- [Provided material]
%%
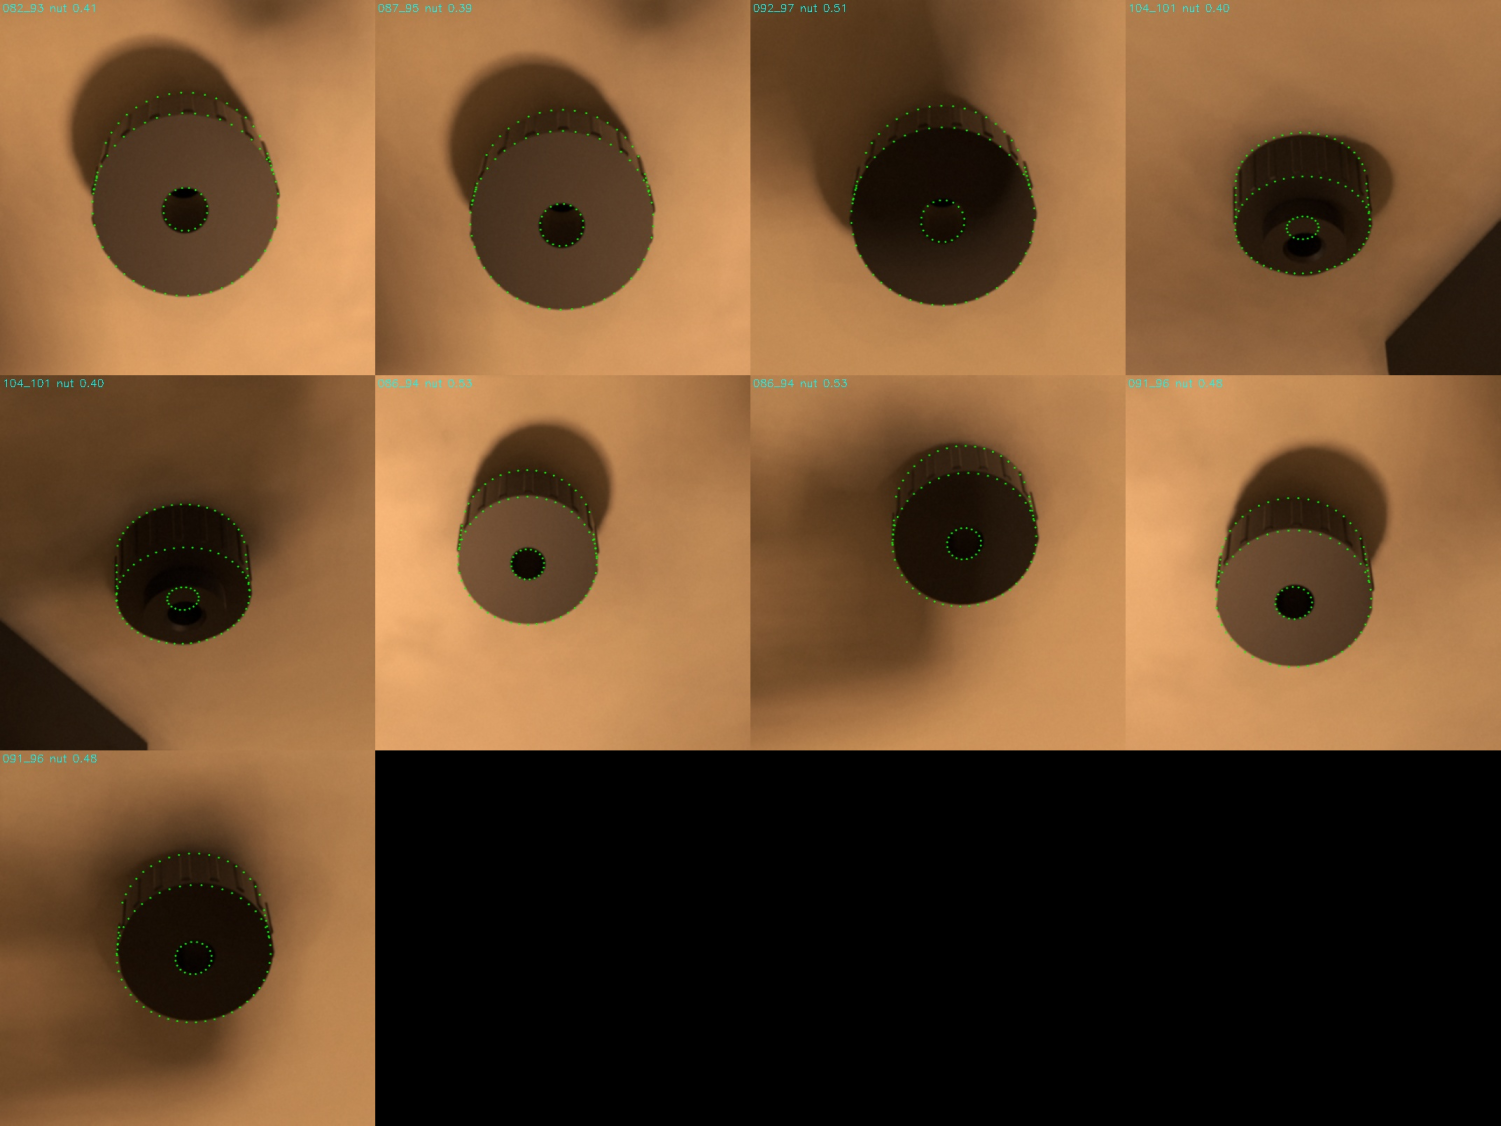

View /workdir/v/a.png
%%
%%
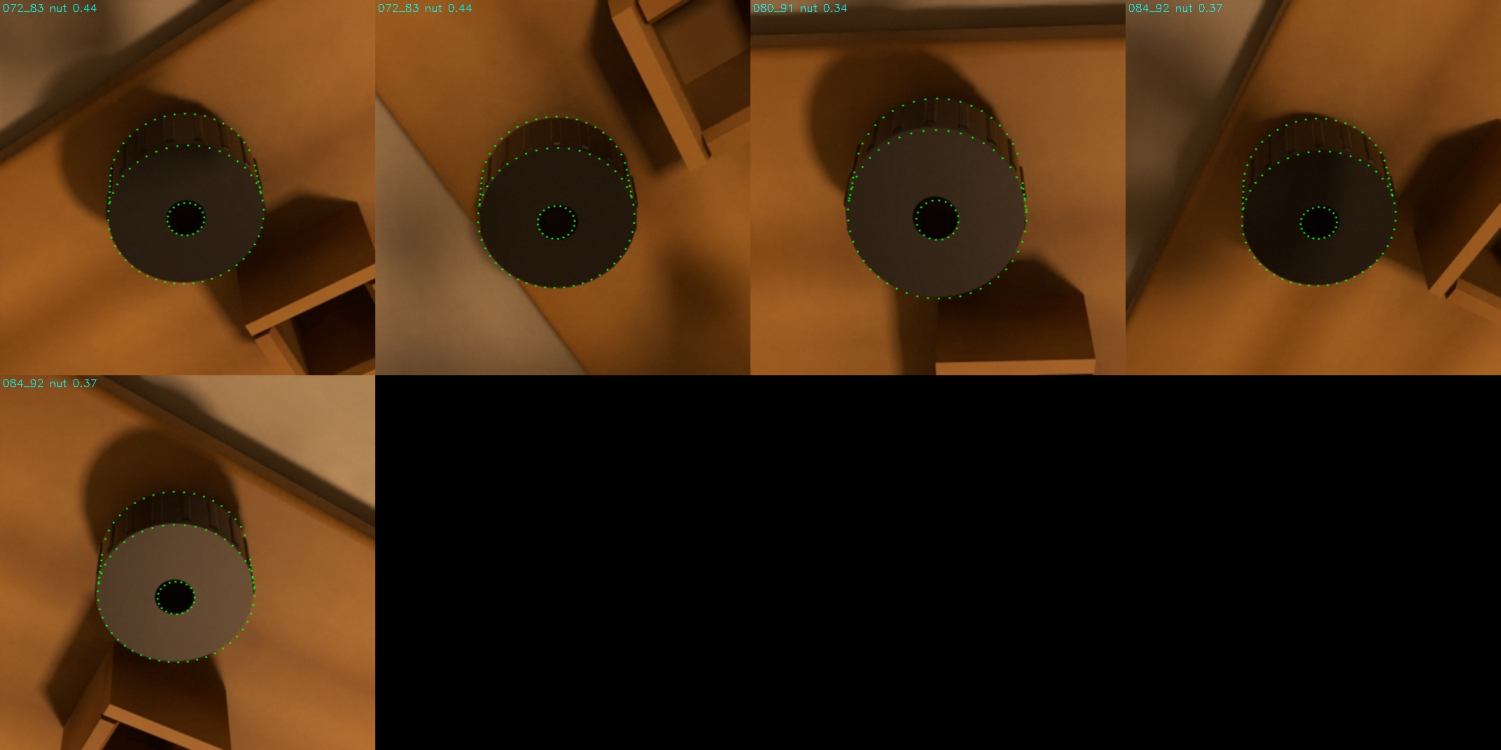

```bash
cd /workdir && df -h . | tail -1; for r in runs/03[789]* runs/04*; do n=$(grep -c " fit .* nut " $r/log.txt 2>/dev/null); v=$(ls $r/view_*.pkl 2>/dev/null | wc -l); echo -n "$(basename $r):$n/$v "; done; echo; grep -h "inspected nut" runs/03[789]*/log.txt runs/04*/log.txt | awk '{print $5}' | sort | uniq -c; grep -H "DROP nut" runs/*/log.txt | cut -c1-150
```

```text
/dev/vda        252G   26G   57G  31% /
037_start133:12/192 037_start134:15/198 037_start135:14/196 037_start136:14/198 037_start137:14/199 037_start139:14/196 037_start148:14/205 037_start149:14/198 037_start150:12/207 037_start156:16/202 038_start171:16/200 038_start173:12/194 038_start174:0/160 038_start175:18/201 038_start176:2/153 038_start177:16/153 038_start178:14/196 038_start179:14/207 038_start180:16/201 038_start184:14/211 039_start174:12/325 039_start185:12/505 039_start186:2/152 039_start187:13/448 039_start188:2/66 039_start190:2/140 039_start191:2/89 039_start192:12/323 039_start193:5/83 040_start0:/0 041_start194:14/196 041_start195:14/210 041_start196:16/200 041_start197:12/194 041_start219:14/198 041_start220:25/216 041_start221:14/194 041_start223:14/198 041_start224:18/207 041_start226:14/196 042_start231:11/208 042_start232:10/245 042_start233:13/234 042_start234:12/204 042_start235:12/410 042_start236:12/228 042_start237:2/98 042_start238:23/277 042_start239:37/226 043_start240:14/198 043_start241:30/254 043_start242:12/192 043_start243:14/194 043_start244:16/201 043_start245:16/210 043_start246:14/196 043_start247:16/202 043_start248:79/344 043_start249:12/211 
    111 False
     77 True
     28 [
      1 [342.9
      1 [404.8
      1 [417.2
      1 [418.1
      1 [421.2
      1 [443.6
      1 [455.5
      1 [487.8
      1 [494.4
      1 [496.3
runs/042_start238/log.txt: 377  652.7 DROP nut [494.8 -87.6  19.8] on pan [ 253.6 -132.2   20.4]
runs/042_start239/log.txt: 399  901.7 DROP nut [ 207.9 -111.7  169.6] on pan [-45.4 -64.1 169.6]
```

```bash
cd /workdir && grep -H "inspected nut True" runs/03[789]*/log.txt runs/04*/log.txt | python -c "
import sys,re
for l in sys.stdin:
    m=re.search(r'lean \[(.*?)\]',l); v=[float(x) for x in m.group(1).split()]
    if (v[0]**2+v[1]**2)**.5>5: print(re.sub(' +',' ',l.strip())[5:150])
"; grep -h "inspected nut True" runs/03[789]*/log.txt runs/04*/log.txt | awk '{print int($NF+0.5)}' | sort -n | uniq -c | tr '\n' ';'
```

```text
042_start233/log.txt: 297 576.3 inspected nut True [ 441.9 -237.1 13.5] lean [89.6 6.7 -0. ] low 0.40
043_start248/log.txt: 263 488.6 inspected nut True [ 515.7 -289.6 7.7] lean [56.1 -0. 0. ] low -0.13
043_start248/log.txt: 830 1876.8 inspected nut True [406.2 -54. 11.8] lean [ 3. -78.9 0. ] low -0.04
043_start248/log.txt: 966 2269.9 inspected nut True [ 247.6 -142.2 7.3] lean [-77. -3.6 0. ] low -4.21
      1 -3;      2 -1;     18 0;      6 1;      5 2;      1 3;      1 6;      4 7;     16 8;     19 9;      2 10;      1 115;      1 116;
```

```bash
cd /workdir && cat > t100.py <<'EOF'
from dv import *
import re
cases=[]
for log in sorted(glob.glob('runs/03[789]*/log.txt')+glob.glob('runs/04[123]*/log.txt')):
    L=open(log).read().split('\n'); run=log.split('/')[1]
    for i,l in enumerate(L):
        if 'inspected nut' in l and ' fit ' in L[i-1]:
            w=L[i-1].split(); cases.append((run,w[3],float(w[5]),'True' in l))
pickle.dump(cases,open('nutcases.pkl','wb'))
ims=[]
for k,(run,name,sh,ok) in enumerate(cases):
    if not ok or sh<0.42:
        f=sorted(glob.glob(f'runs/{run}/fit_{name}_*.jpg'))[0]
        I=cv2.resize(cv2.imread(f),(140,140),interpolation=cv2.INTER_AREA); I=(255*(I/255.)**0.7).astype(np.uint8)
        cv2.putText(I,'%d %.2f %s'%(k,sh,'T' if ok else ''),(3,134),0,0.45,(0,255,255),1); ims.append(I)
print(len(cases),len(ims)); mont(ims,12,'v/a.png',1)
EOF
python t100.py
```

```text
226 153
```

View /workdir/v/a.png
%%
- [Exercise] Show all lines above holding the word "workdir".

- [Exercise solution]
View /workdir/v/a.png
cd /workdir && df -h . | tail -1; for r in runs/03[789]* runs/04*; do n=$(grep -c " fit .* nut " $r/log.txt 2>/dev/null); v=$(ls $r/view_*.pkl 2>/dev/null | wc -l); echo -n "$(basename $r):$n/$v "; done; echo; grep -h "inspected nut" runs/03[789]*/log.txt runs/04*/log.txt | awk '{print $5}' | sort | uniq -c; grep -H "DROP nut" runs/*/log.txt | cut -c1-150
cd /workdir && grep -H "inspected nut True" runs/03[789]*/log.txt runs/04*/log.txt | python -c "
cd /workdir && cat > t100.py <<'EOF'
View /workdir/v/a.png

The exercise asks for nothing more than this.